If I have two shapes displayed on Bing-Maps can I do any set Math?
What I really want is to take two intersecting shapes, determine a 3rd shape for the intersection and then reduce the the original shapes to exclude the intersection.
I actually have the intersection shape so the key bit is taking a 'bite' out of the original shapes.
Reason for doing this is currently displaying the intersection as a third layer (to give a specific colour) produces a largely occluded map, what with part of the transparent shape1 and shape2 and the intersection all covering the same bit of the map.
If I could 'cut-down' the two main shapes only the intersection shape would colour/cover that part of the map.
I do not think there are out of the box solutions in the Bing Maps API. I have done something similar in the past with Bing Maps API and SqlGeography Class though. Its easy to loop through the points of our Bing Polygons, therefore we can plot them into SqlGeography Polygons or SqlGeometry Polygons.
You will need the Microsoft.SqlServer.Types.dll to make use of this class, but it is free with SqlExpress.(Note that you do not actually need SQL Server installed, you just need to reference the DLL)

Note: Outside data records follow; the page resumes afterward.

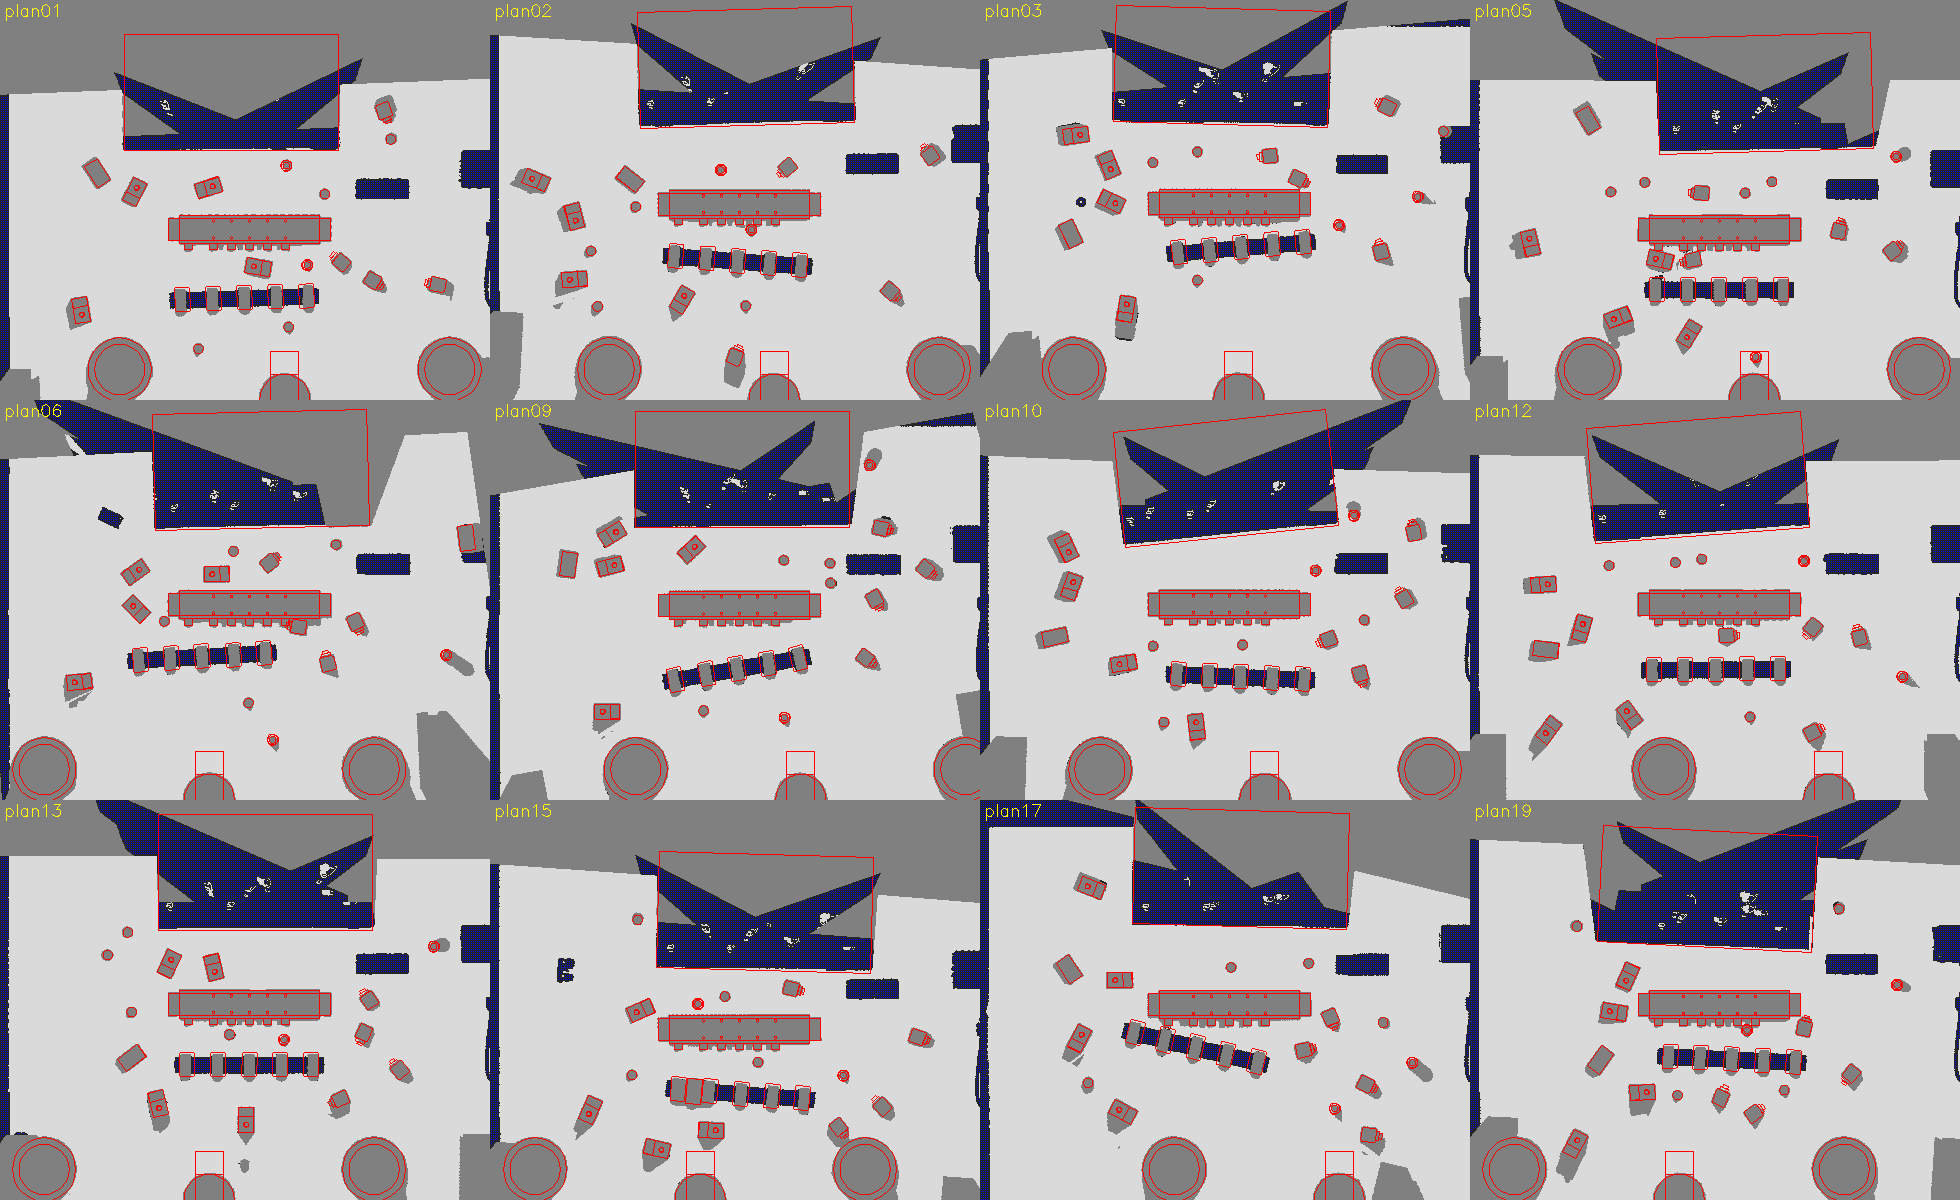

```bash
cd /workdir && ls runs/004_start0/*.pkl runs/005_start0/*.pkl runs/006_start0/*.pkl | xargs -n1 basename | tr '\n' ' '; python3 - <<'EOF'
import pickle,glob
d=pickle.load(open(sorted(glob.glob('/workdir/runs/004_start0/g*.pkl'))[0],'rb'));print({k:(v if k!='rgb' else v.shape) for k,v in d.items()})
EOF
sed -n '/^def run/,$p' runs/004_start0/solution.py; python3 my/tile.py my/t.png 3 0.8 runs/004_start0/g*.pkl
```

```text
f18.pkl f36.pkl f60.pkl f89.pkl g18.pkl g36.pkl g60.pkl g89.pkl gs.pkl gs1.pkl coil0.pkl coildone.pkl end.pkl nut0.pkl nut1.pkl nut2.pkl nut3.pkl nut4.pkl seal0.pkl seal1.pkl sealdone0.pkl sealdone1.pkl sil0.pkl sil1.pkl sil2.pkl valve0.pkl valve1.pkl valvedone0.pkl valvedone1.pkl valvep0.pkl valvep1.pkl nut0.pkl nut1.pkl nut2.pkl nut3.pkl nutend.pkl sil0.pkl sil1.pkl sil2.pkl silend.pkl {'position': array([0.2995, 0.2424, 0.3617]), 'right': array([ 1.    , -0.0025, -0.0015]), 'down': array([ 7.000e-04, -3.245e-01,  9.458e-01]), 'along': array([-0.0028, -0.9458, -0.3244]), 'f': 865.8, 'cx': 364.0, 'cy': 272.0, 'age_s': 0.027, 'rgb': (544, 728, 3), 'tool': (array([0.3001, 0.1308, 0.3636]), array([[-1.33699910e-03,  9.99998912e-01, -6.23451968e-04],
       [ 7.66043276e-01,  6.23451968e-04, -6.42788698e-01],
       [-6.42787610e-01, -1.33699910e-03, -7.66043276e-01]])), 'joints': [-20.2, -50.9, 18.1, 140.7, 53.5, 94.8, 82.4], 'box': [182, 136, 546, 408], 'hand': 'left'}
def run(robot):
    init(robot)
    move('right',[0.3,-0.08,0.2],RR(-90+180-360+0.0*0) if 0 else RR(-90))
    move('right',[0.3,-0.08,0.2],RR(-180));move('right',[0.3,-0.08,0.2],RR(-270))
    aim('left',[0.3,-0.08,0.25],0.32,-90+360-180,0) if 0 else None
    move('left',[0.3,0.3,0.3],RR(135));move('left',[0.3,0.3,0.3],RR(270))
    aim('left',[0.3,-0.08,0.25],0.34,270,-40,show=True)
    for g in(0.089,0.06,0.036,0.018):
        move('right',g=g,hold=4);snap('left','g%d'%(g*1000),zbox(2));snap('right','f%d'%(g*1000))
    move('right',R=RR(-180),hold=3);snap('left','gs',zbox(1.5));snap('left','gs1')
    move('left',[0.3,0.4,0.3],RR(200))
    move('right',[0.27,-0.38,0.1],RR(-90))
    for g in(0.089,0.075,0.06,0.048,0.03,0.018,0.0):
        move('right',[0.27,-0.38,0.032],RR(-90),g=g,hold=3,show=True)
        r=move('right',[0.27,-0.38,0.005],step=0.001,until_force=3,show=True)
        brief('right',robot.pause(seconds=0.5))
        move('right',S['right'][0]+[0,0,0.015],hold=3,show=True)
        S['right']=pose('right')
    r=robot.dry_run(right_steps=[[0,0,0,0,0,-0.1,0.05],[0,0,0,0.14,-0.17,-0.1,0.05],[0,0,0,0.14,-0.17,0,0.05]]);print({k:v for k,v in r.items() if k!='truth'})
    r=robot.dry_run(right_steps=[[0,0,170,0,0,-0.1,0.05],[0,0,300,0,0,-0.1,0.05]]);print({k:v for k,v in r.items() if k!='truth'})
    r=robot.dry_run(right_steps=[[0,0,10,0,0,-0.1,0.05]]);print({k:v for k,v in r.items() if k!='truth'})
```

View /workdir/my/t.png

You can use the SqlGeography Class (or SqlGeometry Class) to find intersecting shapes and points. Perhaps have a look at STIntersection Method, According to MSDN STIntersection will;
"Returns an object representing the points where a SqlGeography instance intersects another SqlGeography instance."
Once you have the object representing the shape were a SqlGeography instance intersects another, you know you need to somehow adjust any points from the compaired instances that lie withing the SqlGeography instnace returned by StIntersection.
Here is a simular question where Peter uses STDifference. To subtract the two shapes.
I'll provide you with a c# example I made quickly for the Intersection. I had a lot of trouble finding any code examples for anything that wasn't purely SQL Server based.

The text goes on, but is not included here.